Is the function $\frac { x-1 }{ \ln { { \left( x \right) }^{ 2 } } } $ continuous at$ x=0$? I would like to know whether the function shown in the title is continuous or not at $x=0$.
This problem is disturbing since the function isn't defined at x=0, but the limit of the function as x approaches to $0$ is $0$.
Thanks!
 A: There is no definition of continuity outside the domain of a function. I mean no offense, but to explain: asking if a function is continuous at a point that is not in its domain is like asking if the function is green.
A: As written, the function isn't well-defined at $0$ so the question doesn't really make sense. What you're asking is similar to asking if $f: [0,\infty) \to [0,\infty)$  defined by $f(x) = \sqrt x, x \ge 0$ is continuous at $x=-1$. 
By contrast, you could define $f$ by $$f(x) = \left\{\begin{matrix} \frac{x-1}{\log(x^2)}, & x\neq 0,1, \\0, &x=0,1. \end{matrix} \right.$$ (The function also isn't well-defined at $x=1$ which is why I had to add that as well.) This function is well-defined everywhere and is continuous at $x=0$.

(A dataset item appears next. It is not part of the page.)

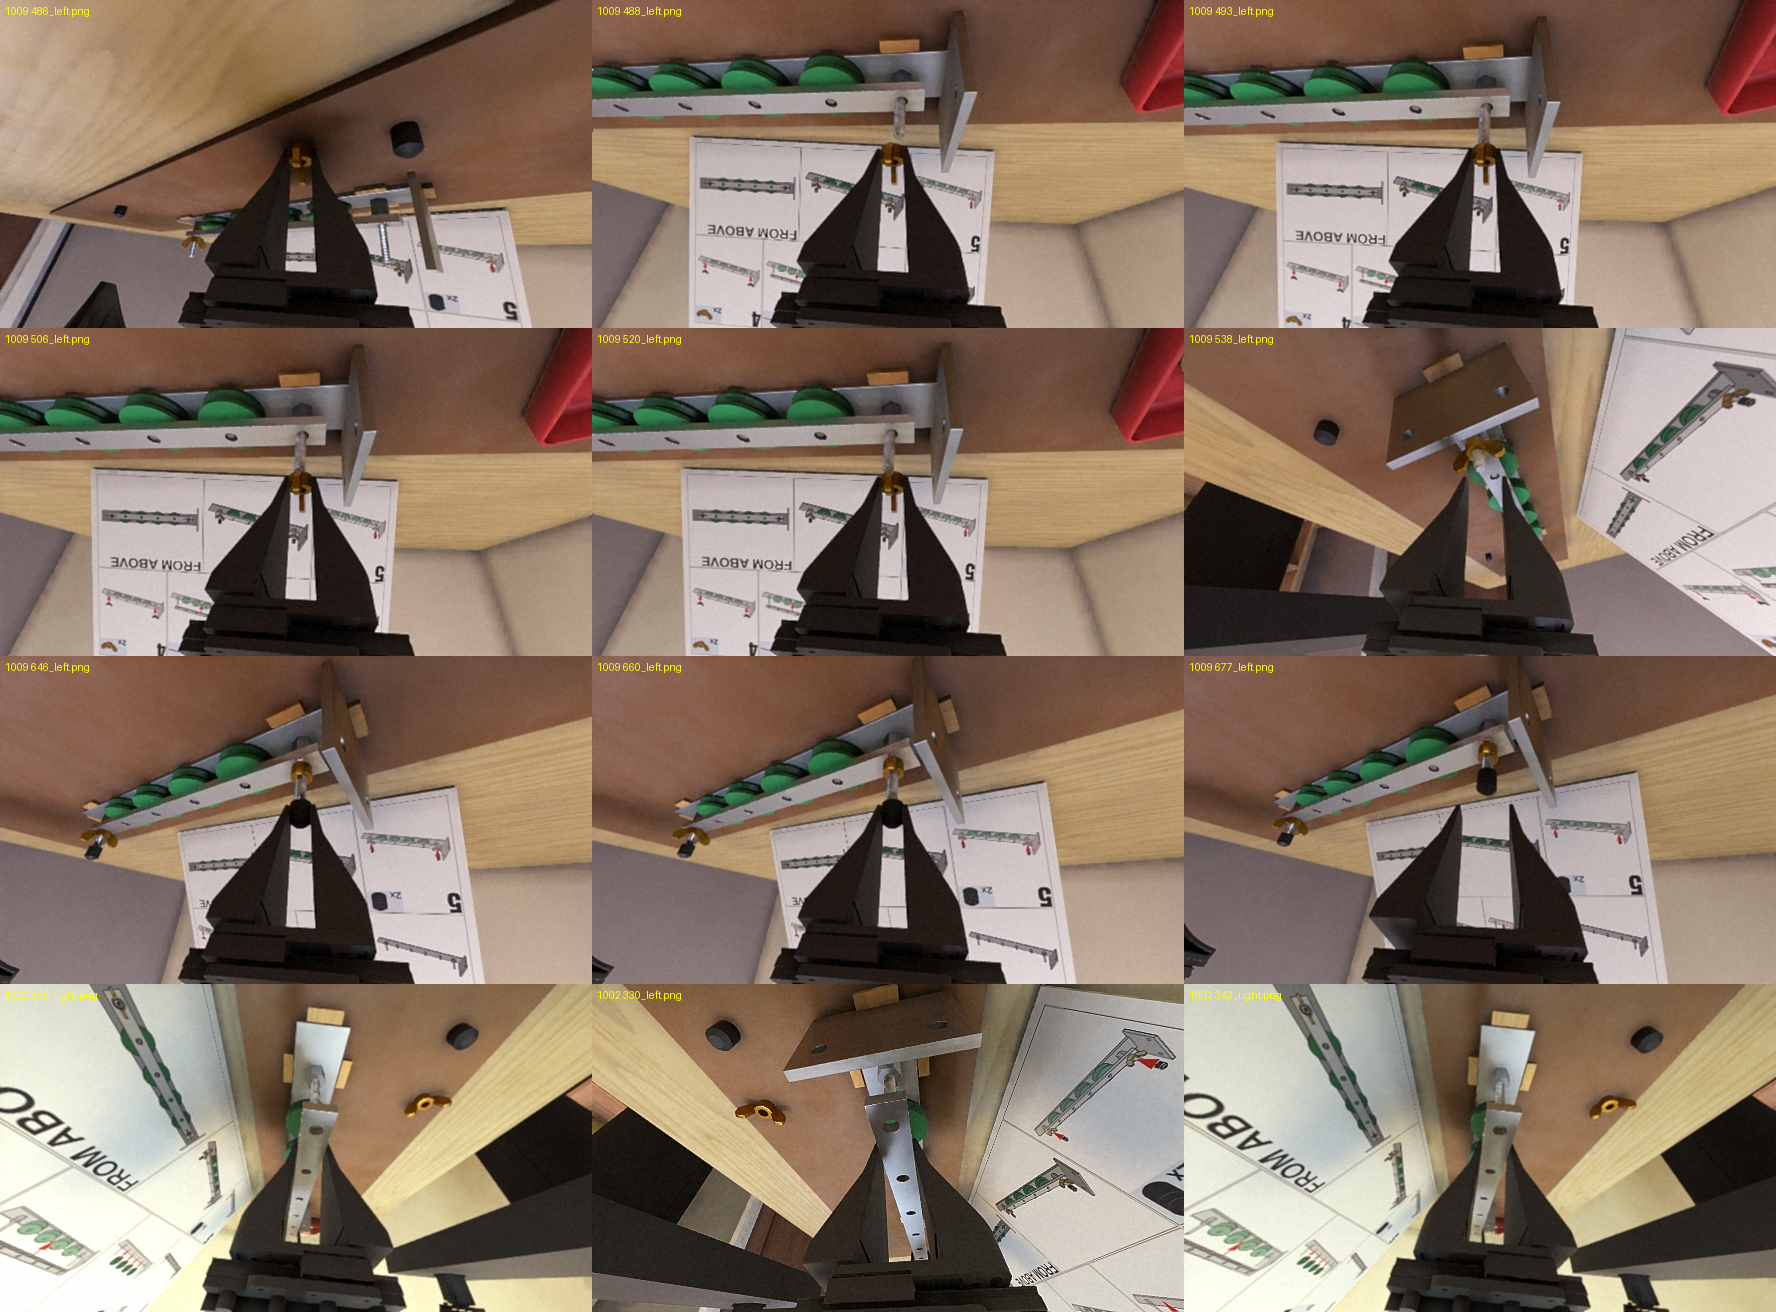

A: The function $\frac{x-1}{\log(x^2)}=\frac{x-1}{2\log(x)}$ has a removable discontinuity at $x=1$.  That is, we can define a function $f(x)$ such that
$$f(x)=\begin{cases}\frac{x-1}{\log(x^2)}&,x\ne 1\\\\0&,x=1 \tag 1\end{cases}$$
that is continuous at $x=1$.

However, the $\lim_{x\to 0}\frac{x-1}{\log(x^2)}=\infty$, and therefore, $f(x)$ is not continuous at $x=0$ and does not have a removable discontinuity at $x=0$.